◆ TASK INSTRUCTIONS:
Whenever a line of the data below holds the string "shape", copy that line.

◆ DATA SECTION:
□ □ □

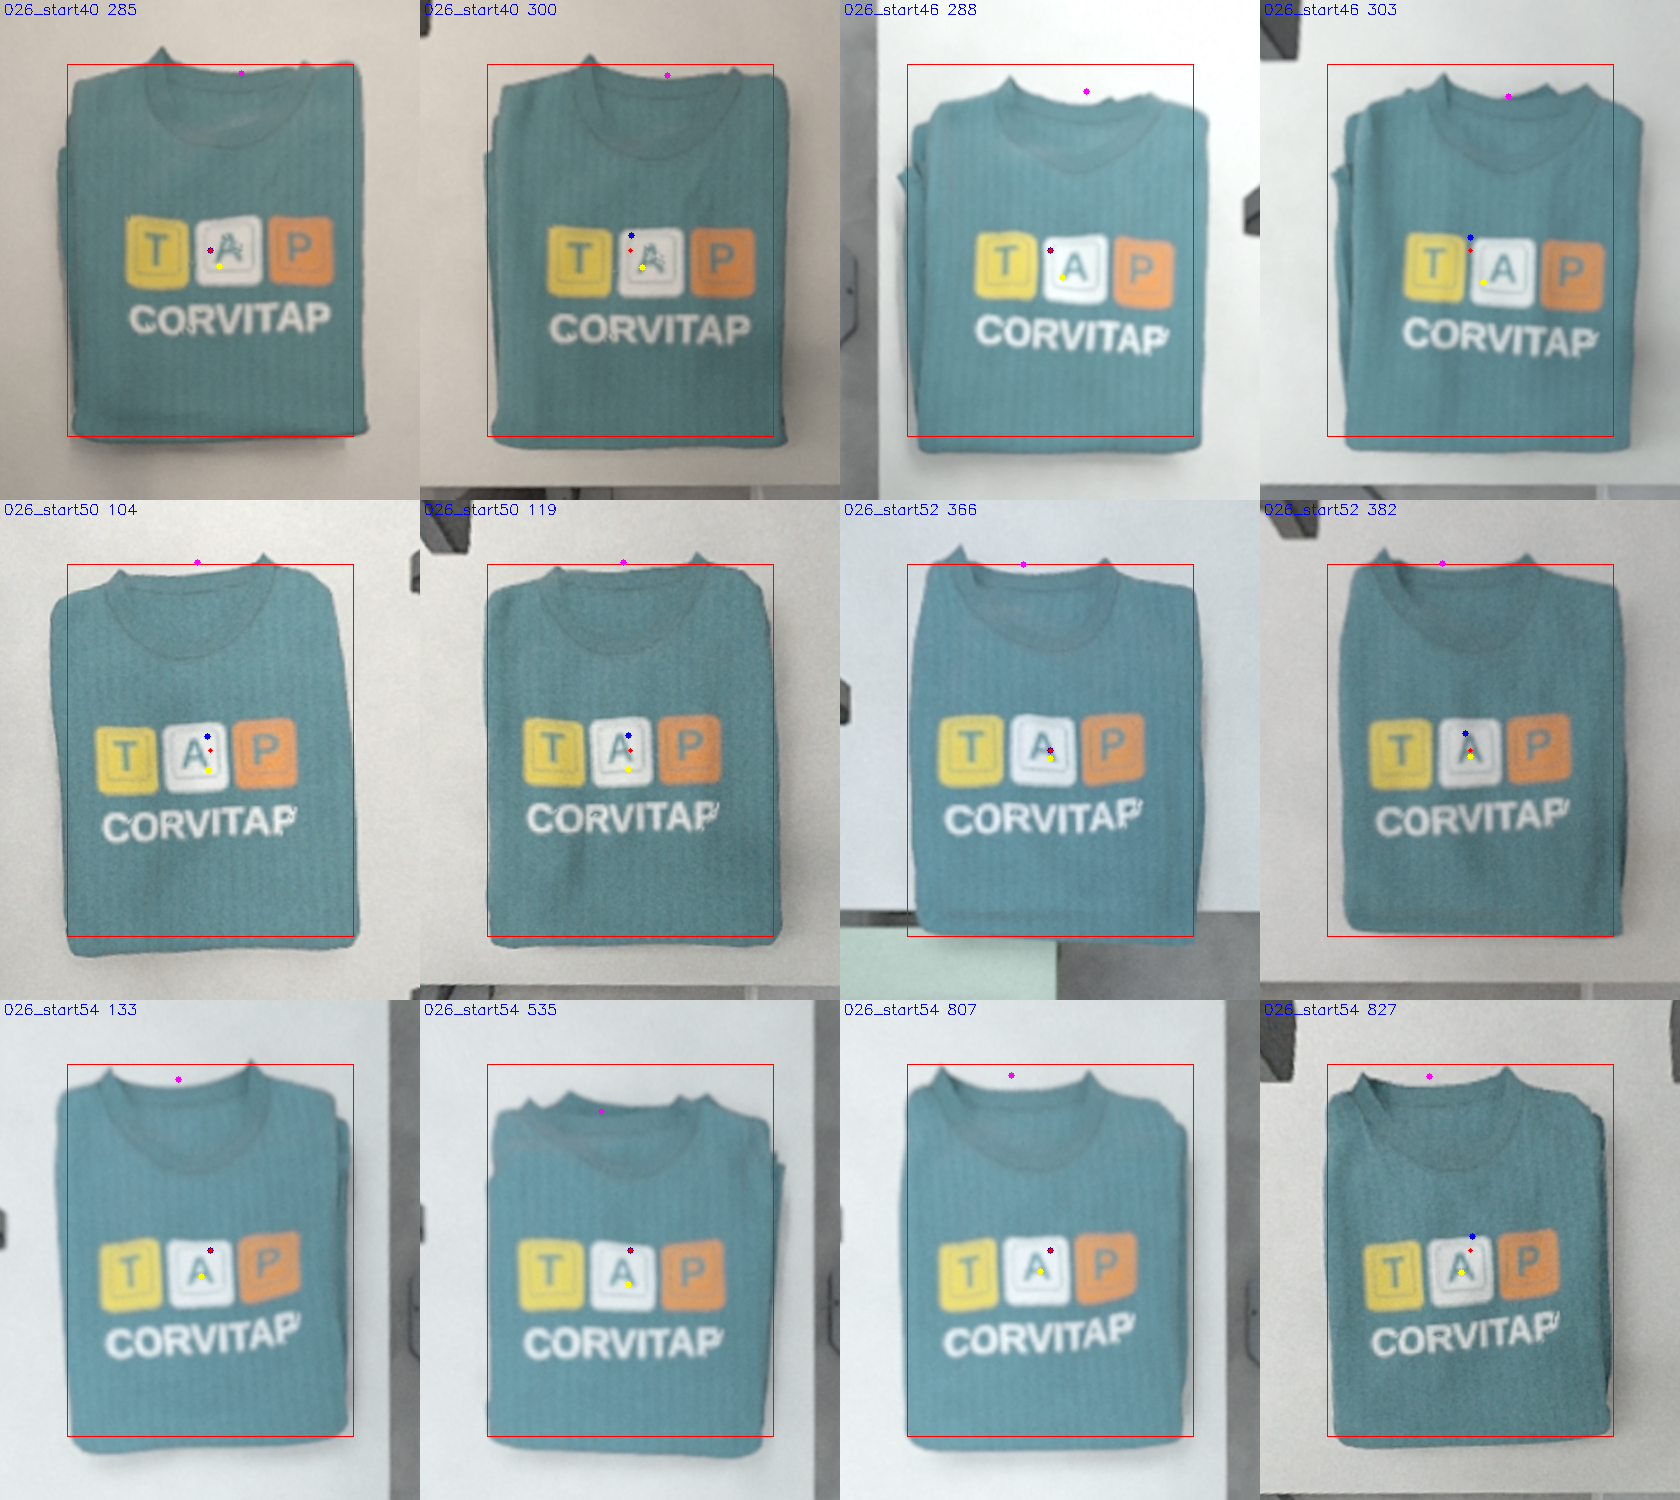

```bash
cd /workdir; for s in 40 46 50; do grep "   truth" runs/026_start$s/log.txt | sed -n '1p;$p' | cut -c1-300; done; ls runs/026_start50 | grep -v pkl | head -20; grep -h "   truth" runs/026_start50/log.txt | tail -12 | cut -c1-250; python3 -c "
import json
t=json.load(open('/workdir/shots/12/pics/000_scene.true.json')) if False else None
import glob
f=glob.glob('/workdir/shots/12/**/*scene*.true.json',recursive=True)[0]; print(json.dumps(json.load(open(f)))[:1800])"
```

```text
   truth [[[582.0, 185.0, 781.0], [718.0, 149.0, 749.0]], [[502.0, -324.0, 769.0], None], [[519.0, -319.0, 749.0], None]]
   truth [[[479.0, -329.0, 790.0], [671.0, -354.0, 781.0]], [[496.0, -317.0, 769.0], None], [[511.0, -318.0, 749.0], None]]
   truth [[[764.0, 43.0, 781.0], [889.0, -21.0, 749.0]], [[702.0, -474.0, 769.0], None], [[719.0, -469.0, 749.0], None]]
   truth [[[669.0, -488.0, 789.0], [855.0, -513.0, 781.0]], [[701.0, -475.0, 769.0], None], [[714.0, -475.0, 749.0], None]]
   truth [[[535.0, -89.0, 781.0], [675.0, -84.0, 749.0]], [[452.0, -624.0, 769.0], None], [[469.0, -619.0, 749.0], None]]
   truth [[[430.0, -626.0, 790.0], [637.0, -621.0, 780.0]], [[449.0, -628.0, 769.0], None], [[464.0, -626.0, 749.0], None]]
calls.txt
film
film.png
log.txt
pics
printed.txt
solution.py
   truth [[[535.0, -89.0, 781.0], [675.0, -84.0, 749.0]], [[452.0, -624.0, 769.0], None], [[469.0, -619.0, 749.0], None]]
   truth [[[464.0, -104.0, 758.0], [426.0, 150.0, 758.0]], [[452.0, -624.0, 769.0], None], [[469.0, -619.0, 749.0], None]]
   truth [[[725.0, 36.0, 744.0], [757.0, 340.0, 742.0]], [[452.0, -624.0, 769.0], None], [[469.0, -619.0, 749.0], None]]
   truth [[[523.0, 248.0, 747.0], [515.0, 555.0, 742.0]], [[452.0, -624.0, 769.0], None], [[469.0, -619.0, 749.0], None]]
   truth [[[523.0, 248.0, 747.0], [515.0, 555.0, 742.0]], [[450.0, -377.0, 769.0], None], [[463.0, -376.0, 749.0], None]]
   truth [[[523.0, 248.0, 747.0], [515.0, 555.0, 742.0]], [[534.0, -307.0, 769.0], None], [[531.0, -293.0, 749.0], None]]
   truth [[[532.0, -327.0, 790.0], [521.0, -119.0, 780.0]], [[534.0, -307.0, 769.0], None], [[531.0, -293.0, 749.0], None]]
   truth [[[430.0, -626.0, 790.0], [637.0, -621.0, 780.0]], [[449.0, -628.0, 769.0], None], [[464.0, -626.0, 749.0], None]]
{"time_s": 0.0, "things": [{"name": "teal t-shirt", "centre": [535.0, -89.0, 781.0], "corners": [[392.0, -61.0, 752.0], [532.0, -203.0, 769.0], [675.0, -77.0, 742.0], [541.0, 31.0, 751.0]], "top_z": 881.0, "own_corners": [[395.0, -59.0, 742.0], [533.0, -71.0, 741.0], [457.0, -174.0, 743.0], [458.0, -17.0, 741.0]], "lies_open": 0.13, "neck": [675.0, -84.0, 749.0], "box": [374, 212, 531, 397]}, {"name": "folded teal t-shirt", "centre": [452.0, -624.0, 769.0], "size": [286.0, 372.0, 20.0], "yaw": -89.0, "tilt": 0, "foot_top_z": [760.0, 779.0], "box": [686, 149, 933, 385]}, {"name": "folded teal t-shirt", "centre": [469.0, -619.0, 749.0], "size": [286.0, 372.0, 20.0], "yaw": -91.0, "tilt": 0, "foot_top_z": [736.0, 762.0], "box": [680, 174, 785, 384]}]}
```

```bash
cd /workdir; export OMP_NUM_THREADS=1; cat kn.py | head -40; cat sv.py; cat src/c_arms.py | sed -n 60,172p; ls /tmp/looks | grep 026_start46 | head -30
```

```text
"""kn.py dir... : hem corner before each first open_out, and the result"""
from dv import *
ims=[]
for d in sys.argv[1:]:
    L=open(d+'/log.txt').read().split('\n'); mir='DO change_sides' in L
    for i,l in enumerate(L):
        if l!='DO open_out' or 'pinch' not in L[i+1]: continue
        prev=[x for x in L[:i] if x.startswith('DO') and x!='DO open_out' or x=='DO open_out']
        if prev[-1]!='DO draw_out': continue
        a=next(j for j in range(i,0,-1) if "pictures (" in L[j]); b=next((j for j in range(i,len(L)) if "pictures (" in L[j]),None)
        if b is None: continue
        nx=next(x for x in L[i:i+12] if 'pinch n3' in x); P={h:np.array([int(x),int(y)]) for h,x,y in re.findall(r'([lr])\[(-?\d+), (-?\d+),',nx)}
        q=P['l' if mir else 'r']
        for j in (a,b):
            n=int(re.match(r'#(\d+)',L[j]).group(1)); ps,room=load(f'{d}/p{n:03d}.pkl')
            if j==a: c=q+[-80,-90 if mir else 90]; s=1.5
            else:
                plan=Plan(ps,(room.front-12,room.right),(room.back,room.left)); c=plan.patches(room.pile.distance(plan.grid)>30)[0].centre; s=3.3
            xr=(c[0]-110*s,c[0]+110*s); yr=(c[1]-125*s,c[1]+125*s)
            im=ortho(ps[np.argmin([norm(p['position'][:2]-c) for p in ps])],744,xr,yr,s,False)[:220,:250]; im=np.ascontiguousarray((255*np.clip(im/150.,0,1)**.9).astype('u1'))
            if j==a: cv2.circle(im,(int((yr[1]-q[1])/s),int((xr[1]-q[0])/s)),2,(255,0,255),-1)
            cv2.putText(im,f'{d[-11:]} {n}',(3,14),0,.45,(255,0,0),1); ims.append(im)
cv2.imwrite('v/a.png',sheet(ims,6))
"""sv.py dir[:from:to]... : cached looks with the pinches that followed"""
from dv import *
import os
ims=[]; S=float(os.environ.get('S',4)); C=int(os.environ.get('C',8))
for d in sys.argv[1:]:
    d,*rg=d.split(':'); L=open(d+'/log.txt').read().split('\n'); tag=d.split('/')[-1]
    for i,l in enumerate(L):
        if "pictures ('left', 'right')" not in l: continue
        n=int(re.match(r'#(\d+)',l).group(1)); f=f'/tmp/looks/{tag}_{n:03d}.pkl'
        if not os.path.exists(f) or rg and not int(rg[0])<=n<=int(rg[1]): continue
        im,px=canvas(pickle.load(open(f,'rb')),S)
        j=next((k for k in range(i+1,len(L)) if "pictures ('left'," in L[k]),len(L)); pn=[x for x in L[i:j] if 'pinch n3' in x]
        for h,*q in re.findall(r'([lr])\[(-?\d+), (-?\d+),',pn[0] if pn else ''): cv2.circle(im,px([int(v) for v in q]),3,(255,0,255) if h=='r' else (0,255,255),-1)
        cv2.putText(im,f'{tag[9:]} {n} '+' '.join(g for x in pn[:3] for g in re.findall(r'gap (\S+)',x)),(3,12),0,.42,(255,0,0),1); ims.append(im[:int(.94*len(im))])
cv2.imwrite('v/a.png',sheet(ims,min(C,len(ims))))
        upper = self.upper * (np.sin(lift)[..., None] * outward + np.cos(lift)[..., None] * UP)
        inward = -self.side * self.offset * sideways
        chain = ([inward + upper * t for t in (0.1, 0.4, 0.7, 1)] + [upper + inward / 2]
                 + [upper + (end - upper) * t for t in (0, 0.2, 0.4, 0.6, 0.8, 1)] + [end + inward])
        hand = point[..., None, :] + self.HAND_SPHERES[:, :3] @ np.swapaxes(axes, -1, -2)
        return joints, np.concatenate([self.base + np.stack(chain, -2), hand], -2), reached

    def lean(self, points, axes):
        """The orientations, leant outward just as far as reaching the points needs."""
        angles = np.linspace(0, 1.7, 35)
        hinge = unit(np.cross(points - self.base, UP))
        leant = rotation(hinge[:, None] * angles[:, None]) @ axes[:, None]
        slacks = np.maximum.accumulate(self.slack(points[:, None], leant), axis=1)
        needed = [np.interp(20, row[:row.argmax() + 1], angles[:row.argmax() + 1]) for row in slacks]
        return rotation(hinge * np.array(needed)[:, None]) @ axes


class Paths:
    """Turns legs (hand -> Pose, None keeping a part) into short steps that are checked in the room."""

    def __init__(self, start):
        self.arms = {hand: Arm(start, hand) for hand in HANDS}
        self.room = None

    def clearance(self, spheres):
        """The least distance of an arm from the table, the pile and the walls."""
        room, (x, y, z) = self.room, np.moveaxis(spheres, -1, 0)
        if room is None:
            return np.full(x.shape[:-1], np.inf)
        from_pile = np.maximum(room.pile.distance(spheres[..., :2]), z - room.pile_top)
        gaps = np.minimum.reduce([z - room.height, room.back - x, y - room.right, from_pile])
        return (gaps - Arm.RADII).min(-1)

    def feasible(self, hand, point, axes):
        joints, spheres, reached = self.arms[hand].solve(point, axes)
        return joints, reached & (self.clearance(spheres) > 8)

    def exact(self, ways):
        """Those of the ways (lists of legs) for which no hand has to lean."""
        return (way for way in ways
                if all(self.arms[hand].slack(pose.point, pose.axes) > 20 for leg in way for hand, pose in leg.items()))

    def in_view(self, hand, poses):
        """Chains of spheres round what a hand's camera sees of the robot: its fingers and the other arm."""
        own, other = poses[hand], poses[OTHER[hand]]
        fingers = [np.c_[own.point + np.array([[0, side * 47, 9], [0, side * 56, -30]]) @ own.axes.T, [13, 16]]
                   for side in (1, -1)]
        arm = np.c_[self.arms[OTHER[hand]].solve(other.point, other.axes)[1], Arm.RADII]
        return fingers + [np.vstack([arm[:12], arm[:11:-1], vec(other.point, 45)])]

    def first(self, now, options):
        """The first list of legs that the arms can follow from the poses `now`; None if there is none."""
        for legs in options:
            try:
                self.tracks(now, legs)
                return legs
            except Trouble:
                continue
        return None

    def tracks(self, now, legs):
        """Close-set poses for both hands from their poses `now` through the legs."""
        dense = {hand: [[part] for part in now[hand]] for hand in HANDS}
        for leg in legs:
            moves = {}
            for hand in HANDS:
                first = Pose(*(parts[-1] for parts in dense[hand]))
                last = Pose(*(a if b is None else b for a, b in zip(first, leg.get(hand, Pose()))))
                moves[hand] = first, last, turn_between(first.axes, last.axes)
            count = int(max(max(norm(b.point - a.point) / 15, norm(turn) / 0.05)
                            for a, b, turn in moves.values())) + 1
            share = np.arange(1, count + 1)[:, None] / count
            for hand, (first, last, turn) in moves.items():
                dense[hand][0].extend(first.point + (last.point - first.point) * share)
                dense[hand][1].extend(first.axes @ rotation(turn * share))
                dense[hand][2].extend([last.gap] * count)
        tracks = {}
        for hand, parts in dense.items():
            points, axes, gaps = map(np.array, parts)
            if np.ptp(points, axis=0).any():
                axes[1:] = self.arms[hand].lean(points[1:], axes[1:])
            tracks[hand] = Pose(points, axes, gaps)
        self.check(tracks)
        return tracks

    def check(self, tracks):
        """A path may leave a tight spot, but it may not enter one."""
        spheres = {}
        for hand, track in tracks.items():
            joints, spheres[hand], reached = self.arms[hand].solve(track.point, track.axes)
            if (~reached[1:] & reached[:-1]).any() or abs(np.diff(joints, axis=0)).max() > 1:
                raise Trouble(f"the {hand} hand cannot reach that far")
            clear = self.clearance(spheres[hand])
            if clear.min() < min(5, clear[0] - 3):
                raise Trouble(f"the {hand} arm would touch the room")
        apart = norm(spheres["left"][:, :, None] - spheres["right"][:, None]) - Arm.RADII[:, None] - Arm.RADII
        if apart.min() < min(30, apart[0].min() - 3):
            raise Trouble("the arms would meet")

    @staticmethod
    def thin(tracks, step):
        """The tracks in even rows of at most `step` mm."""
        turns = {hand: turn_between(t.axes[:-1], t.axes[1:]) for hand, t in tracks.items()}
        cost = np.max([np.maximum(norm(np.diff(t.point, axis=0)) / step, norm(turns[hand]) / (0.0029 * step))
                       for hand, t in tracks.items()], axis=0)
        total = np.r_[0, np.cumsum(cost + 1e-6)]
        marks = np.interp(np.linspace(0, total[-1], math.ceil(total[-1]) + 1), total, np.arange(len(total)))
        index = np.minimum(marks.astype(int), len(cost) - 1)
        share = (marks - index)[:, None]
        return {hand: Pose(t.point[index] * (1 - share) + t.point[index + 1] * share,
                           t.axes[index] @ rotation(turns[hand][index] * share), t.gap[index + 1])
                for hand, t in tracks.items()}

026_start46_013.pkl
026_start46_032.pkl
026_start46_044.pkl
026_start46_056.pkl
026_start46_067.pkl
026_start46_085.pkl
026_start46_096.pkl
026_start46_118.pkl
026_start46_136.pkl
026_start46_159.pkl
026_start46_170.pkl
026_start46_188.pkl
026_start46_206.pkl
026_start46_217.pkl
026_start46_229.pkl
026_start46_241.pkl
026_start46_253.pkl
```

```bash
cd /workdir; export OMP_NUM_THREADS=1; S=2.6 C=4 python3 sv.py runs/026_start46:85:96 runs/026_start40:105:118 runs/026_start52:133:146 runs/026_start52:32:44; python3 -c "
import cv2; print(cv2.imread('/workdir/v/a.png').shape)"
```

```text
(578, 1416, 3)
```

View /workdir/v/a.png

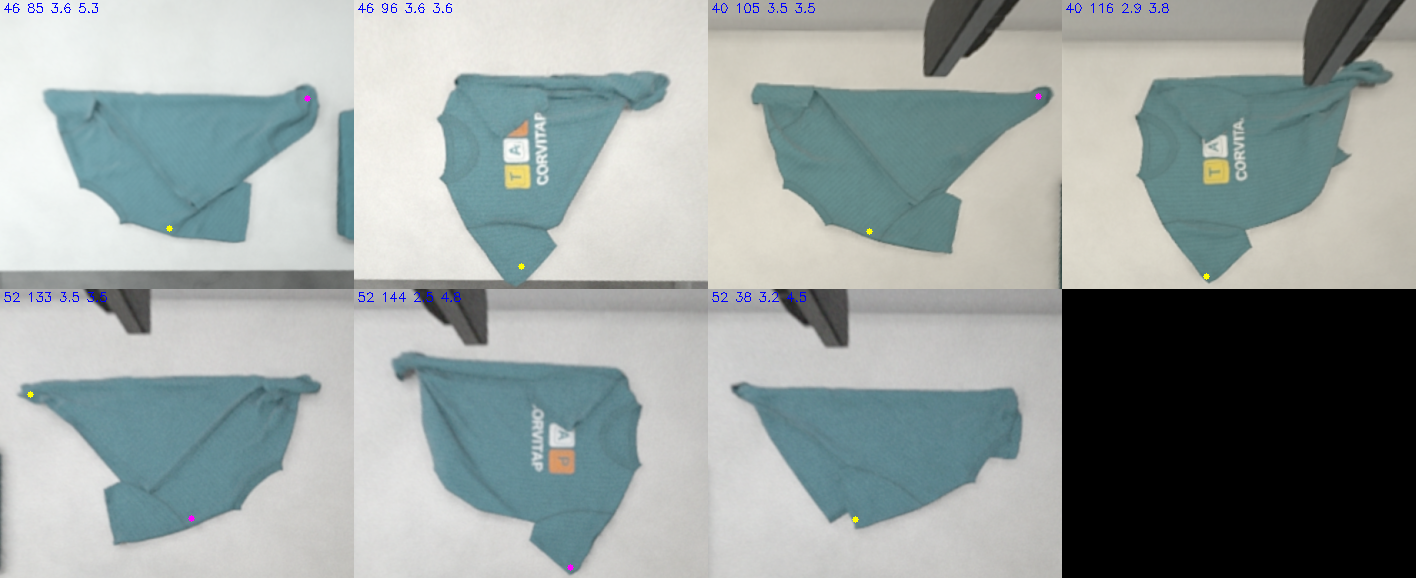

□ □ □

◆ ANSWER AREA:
            return np.full(x.shape[:-1], np.inf)
import cv2; print(cv2.imread('/workdir/v/a.png').shape)"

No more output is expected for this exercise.